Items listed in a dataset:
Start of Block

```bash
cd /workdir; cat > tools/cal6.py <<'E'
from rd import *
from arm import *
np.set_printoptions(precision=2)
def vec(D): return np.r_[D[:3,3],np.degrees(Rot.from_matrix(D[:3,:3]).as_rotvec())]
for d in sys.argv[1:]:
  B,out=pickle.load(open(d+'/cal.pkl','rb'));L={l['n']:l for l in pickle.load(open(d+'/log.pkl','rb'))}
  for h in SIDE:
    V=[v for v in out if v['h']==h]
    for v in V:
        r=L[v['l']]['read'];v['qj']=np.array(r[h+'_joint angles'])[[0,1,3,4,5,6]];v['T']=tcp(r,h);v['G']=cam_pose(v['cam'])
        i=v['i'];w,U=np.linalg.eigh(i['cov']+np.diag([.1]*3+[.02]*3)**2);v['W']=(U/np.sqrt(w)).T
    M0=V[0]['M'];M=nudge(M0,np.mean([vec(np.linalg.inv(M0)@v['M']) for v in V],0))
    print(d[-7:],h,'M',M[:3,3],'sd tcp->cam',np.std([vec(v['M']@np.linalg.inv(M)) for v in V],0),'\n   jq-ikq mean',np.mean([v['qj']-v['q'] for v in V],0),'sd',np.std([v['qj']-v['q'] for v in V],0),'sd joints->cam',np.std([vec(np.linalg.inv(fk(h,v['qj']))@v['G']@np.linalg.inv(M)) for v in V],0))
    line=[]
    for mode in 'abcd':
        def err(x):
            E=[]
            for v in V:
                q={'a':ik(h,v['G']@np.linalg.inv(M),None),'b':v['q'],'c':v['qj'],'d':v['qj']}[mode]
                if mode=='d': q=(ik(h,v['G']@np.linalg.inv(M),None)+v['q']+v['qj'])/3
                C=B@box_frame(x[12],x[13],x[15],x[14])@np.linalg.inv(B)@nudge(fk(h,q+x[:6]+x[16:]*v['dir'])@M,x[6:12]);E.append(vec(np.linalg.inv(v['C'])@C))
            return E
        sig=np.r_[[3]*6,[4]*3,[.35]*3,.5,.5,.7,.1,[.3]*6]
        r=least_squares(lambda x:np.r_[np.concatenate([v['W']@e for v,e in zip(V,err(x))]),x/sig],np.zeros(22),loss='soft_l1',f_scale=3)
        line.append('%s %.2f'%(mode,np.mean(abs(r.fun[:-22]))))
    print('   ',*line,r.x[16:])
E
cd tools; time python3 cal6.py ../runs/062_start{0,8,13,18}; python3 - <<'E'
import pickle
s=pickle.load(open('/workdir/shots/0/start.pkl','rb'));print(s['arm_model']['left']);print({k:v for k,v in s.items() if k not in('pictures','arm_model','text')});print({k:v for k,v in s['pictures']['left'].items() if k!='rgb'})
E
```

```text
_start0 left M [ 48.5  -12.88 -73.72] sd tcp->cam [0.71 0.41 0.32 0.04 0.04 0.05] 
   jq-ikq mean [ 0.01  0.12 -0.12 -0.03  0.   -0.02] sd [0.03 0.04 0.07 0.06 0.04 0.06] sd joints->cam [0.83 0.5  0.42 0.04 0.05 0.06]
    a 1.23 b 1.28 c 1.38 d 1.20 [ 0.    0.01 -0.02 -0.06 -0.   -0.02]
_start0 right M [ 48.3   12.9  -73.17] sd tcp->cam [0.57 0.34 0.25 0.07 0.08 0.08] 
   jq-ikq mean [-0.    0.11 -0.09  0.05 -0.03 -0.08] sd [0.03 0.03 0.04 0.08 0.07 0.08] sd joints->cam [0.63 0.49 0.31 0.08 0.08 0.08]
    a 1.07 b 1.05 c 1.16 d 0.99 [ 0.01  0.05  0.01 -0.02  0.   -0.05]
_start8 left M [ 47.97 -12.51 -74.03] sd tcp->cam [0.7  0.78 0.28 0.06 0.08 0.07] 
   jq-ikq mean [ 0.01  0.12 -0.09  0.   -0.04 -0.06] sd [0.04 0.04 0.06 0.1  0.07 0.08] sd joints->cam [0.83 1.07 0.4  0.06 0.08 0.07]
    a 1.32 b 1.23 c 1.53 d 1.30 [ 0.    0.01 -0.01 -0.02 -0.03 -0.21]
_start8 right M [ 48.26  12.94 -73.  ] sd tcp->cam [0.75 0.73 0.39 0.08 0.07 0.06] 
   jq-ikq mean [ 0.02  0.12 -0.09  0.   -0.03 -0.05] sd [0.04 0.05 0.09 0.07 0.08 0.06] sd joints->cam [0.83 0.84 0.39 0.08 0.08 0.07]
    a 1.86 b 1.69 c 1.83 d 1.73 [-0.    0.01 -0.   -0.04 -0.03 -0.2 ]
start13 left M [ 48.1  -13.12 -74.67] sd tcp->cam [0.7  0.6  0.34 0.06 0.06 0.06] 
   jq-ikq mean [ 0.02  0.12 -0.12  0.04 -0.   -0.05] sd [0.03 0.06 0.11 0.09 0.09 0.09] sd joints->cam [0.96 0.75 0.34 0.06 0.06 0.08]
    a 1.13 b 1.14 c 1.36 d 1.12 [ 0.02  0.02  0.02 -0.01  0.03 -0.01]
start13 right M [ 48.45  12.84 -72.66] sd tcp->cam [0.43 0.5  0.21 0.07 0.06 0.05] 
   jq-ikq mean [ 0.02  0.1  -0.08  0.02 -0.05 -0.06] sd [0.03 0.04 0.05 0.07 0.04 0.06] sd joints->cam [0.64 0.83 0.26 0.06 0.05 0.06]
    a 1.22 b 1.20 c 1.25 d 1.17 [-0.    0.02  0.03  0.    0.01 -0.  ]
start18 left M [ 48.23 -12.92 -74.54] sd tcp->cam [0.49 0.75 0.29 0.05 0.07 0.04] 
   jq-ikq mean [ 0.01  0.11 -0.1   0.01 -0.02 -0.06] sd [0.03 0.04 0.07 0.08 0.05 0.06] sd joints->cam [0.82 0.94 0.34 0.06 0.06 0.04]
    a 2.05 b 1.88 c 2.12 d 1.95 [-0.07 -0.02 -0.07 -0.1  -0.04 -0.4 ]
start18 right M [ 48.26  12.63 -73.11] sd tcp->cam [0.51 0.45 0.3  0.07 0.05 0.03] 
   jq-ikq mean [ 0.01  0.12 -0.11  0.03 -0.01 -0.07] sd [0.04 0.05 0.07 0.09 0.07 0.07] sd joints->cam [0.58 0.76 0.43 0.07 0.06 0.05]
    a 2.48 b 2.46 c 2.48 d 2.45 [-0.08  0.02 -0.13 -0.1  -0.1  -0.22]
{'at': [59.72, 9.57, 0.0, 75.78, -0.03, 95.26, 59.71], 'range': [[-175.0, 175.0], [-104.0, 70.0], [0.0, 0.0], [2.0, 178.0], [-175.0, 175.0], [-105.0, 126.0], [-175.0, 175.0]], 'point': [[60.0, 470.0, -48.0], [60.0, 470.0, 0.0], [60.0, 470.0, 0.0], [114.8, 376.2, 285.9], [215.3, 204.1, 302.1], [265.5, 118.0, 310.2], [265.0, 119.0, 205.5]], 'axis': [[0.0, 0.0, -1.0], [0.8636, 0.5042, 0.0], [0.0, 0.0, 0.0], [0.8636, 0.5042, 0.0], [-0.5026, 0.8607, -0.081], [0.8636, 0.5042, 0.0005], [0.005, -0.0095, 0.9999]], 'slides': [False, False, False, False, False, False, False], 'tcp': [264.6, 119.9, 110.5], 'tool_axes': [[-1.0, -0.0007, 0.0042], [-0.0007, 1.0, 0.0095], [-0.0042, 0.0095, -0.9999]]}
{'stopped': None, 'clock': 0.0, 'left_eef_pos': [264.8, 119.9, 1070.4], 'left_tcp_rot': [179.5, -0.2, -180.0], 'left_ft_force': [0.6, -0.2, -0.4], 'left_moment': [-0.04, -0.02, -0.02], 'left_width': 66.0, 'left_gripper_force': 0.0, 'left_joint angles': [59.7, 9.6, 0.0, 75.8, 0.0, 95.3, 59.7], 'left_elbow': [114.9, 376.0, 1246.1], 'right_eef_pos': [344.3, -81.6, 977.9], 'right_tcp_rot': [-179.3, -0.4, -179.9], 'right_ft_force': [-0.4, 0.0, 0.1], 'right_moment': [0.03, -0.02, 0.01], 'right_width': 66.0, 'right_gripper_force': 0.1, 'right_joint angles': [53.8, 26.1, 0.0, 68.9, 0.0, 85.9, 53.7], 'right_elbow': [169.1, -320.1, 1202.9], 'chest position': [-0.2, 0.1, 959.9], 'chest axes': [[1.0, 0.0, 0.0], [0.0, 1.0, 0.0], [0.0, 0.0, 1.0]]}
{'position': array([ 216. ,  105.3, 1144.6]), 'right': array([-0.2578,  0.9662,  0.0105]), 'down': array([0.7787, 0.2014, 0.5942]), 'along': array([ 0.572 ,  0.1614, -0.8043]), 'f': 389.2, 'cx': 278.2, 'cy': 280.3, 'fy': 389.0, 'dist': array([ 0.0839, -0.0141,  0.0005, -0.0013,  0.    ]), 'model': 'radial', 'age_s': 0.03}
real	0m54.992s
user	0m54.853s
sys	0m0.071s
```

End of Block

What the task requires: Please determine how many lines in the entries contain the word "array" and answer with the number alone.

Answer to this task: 2